Stackell v. Guttman

Order, entered on January 2, 1964, denying defendant’s motion for summary judgment, unanimously reversed, on the law, with $30 costs and disbursements to appellant, and the motion for summary judgment in favor of defendant granted, with $10 costs. The prior appeal in this court (18 A D 2d 1140) involved narrower questions based on the pleadings and bill of particulars alone, and does not preclude the present determination on affidavits on the *670motion for summary judgment. The alleged agreement for the purchase of 800 shares of stock is unenforcible under the Statute of Frauds (Personal Property Law, § 85), there being no performance or memorandum signed by defendant.

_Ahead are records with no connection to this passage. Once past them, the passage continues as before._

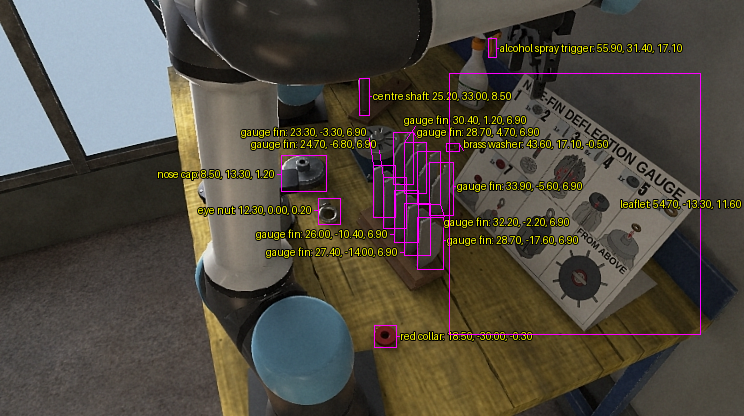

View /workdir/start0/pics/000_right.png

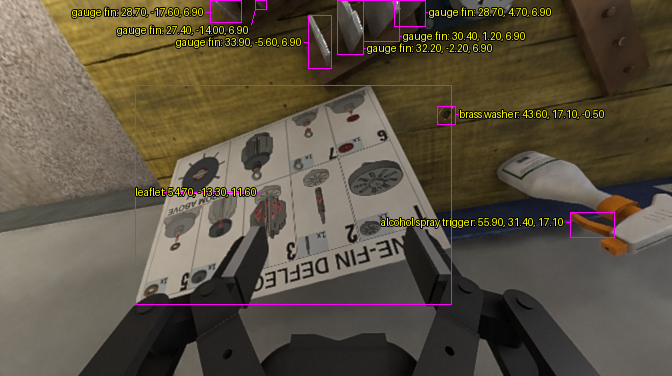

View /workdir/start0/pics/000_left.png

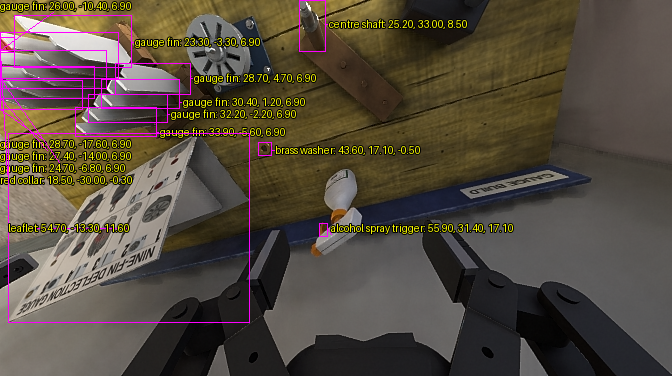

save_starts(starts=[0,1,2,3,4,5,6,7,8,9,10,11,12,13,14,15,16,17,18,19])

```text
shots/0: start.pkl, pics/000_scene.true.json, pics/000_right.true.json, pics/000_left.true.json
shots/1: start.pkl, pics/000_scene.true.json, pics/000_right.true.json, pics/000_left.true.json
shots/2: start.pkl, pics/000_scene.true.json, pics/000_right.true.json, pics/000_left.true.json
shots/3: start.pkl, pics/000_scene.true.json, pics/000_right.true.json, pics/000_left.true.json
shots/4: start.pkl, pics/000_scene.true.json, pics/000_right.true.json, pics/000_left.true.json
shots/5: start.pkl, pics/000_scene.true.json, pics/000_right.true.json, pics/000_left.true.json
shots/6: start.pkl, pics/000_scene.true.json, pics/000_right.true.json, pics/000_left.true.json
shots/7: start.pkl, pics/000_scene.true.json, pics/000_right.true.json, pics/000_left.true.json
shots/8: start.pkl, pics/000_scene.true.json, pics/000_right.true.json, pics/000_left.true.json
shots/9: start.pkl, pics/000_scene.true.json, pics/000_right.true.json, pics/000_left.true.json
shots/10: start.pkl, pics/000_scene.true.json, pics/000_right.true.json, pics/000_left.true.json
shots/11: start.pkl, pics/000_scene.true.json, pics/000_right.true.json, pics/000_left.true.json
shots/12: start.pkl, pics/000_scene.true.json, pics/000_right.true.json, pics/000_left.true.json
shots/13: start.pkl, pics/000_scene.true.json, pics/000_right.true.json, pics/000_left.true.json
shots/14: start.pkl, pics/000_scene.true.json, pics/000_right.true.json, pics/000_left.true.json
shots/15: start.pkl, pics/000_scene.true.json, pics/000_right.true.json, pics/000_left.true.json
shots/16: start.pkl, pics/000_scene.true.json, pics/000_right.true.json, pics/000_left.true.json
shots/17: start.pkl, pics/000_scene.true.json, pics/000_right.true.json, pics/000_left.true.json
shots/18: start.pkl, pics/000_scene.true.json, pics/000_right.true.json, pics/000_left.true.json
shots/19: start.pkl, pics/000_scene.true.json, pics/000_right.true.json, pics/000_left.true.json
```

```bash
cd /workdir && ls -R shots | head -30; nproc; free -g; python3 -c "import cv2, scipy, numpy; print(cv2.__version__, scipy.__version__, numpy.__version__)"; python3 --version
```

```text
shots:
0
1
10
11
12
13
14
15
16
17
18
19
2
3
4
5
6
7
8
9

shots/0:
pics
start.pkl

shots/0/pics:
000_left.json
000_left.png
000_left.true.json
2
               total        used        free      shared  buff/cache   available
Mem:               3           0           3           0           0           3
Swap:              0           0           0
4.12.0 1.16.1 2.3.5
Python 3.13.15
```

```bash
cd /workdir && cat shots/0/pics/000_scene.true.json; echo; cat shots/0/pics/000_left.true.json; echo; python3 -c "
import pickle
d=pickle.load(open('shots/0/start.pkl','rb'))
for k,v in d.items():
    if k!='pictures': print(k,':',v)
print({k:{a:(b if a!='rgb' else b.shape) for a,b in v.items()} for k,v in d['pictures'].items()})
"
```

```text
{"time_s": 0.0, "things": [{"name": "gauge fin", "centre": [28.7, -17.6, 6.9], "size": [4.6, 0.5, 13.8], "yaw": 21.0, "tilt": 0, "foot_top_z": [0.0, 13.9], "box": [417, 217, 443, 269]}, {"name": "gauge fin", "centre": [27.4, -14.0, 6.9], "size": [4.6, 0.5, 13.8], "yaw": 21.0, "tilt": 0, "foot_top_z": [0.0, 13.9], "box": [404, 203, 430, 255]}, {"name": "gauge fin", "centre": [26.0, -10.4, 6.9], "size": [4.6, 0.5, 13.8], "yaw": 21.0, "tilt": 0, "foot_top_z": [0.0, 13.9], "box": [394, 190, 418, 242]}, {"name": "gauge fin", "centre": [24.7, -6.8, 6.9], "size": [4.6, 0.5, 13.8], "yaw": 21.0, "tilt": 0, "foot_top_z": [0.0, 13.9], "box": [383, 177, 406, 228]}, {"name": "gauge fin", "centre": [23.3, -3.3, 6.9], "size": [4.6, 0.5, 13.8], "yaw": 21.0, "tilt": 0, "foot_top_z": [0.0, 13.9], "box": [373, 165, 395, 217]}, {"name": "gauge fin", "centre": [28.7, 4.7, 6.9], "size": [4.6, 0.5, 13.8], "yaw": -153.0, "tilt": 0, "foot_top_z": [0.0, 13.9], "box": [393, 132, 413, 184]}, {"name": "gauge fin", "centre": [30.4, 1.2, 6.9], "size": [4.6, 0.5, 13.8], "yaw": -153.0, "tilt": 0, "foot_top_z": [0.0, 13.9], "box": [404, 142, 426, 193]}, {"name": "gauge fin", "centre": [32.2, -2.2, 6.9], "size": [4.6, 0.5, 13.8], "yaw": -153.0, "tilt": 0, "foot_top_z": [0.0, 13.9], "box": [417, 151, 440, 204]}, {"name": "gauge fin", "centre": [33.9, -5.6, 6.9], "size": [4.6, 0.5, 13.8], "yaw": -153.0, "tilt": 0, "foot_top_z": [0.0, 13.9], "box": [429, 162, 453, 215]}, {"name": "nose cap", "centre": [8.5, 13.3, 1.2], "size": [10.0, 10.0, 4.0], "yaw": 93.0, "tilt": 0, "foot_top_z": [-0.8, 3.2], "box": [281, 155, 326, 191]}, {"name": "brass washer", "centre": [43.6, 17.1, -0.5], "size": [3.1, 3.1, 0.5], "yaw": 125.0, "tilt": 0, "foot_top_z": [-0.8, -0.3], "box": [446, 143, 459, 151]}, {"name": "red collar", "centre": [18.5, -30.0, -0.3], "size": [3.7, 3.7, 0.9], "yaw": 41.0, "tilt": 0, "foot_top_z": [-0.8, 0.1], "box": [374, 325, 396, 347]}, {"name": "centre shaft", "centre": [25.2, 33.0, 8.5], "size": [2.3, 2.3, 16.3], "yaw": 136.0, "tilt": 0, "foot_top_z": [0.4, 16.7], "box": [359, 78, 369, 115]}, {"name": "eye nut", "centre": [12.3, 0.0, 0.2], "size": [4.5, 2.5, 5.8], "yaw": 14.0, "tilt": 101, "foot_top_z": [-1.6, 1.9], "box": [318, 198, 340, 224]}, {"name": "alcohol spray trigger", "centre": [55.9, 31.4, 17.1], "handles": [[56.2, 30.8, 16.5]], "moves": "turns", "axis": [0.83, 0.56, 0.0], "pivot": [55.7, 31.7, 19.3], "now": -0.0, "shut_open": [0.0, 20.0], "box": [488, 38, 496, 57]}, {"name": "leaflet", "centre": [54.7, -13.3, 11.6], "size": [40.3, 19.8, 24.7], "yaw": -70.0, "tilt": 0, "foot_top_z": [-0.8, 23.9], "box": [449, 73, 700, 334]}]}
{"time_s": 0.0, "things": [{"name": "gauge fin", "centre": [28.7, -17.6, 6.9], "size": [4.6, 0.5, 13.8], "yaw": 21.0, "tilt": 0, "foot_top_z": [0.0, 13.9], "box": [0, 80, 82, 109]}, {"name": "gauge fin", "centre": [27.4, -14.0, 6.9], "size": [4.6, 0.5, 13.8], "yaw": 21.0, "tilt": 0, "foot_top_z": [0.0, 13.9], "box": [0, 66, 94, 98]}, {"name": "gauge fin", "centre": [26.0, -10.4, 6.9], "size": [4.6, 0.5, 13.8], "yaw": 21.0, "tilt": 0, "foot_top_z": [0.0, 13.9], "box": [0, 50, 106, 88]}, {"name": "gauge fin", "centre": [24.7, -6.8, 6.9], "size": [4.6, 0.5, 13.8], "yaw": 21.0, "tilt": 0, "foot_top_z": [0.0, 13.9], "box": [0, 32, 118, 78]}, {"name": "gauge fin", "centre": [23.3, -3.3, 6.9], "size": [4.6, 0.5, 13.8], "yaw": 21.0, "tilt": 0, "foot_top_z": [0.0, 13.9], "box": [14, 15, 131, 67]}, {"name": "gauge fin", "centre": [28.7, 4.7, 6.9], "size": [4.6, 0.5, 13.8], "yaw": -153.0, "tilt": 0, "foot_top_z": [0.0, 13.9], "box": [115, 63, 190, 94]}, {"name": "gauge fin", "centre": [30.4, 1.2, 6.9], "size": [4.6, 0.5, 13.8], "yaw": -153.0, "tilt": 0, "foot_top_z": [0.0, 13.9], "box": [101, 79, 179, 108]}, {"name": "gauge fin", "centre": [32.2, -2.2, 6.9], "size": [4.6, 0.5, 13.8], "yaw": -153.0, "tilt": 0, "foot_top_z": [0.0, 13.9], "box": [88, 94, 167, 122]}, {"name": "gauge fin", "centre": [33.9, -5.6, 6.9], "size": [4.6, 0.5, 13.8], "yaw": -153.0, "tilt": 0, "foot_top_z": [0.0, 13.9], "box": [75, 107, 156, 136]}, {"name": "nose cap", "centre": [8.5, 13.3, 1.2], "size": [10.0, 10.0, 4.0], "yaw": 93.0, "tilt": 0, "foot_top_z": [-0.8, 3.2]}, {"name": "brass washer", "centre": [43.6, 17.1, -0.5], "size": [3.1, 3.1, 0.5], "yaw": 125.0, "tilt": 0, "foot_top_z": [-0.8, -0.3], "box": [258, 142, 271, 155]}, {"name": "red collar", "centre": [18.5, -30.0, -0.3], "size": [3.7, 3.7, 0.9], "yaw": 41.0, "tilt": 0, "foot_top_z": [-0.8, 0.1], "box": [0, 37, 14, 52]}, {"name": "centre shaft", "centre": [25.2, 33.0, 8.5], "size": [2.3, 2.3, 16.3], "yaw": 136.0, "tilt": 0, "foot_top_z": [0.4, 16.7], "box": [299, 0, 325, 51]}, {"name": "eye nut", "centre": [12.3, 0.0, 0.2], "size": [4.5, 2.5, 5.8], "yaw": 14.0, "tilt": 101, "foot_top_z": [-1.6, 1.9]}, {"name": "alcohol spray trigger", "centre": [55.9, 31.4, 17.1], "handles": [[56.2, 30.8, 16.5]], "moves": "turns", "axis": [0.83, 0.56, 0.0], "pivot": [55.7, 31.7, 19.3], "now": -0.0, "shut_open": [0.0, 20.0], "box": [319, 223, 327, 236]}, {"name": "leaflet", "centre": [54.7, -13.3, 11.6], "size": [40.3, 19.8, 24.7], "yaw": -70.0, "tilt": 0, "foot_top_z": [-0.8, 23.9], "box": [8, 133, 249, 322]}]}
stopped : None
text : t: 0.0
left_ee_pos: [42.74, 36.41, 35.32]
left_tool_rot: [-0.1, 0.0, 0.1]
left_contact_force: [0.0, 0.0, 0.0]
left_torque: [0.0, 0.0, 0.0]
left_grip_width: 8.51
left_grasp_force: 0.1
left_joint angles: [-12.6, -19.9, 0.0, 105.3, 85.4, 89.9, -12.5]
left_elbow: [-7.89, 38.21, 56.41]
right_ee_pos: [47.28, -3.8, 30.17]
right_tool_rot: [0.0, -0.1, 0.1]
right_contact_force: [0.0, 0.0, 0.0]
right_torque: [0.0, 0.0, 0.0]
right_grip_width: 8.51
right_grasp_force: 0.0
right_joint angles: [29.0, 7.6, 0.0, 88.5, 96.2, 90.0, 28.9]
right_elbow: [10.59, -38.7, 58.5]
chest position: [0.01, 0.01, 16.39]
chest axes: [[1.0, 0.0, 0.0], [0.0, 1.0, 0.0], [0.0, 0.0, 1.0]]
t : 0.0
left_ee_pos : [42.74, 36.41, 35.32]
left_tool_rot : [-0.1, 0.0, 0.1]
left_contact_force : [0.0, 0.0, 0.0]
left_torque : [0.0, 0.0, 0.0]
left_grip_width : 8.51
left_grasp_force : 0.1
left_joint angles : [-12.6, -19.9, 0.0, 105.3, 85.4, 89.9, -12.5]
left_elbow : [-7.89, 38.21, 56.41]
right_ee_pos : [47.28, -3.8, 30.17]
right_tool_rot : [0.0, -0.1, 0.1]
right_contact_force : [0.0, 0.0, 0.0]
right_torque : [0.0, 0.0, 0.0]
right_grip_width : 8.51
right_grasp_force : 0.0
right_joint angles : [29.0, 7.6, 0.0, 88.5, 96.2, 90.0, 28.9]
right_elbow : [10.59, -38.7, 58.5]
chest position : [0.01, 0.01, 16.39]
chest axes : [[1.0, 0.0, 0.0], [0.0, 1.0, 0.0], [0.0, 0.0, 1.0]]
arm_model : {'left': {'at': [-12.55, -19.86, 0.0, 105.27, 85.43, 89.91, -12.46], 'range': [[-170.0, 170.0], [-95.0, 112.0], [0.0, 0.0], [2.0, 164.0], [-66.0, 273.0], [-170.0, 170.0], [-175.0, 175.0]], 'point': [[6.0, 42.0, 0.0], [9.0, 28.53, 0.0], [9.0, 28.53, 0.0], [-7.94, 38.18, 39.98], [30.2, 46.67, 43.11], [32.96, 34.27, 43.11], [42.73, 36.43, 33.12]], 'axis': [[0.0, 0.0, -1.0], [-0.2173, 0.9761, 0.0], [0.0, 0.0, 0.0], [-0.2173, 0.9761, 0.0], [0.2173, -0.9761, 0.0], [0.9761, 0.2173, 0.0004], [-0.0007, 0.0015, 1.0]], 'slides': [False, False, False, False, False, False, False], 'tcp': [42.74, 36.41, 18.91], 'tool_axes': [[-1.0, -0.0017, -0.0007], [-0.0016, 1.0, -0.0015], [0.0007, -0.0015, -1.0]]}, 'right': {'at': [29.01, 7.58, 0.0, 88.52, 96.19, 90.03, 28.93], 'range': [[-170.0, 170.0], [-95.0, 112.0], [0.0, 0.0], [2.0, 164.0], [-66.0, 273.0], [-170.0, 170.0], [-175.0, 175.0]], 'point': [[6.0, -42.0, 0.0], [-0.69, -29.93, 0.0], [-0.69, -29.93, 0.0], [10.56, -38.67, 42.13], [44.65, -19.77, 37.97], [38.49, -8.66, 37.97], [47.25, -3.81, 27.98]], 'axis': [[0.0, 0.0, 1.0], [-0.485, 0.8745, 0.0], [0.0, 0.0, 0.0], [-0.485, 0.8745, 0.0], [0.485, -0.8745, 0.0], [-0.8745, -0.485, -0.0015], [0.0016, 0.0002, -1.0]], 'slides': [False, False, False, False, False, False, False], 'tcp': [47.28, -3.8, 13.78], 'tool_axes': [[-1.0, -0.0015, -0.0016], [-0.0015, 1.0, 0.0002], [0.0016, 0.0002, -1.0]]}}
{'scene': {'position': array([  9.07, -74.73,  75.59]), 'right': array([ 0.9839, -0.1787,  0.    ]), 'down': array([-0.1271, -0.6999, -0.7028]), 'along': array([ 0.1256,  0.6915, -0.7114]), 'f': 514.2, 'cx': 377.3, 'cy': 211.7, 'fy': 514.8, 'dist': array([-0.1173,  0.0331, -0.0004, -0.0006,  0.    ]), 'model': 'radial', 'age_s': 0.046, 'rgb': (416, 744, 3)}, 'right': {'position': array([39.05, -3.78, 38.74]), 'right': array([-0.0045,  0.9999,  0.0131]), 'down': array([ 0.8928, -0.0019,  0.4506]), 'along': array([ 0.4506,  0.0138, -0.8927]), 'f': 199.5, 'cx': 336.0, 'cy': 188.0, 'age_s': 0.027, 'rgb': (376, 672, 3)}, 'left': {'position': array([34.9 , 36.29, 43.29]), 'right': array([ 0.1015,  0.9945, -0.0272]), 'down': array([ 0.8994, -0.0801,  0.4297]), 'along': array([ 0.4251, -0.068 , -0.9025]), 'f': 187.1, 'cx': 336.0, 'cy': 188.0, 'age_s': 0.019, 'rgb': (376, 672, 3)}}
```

The agreement cannot be characterized as an agency arrangement under which defendant was to act as plaintiff’s agent for the purchase of the shares, since by letter of July 21, 1959 to defendant, plaintiff explicitly offered to subscribe for the 800 shares and to forward to defendant checks in payment therefor. This letter, plaintiff’s further letter of August 24, 1959 characterizing the agreement as one of sale rather than agency, and defendant’s affidavit denying the existence of any agreement were neither explained nor rebutted by the eonclusory statements in plaintiff’s affidavit (CPLR, 3212, subd. [b]; O’Meara Co. v. National Park Bank, 239 N. Y. 386, 395; Dodwell & Co. v. Silverman, 234 App. Div. 362, 363). Under the circumstances, it is not necessary to reach the more difficult question of the alleged illegality of the transaction under Federal law. Concur—Breitel, J. P., Valente, McNally, Stevens and Bastow, JJ. [43 Misc 2d 985].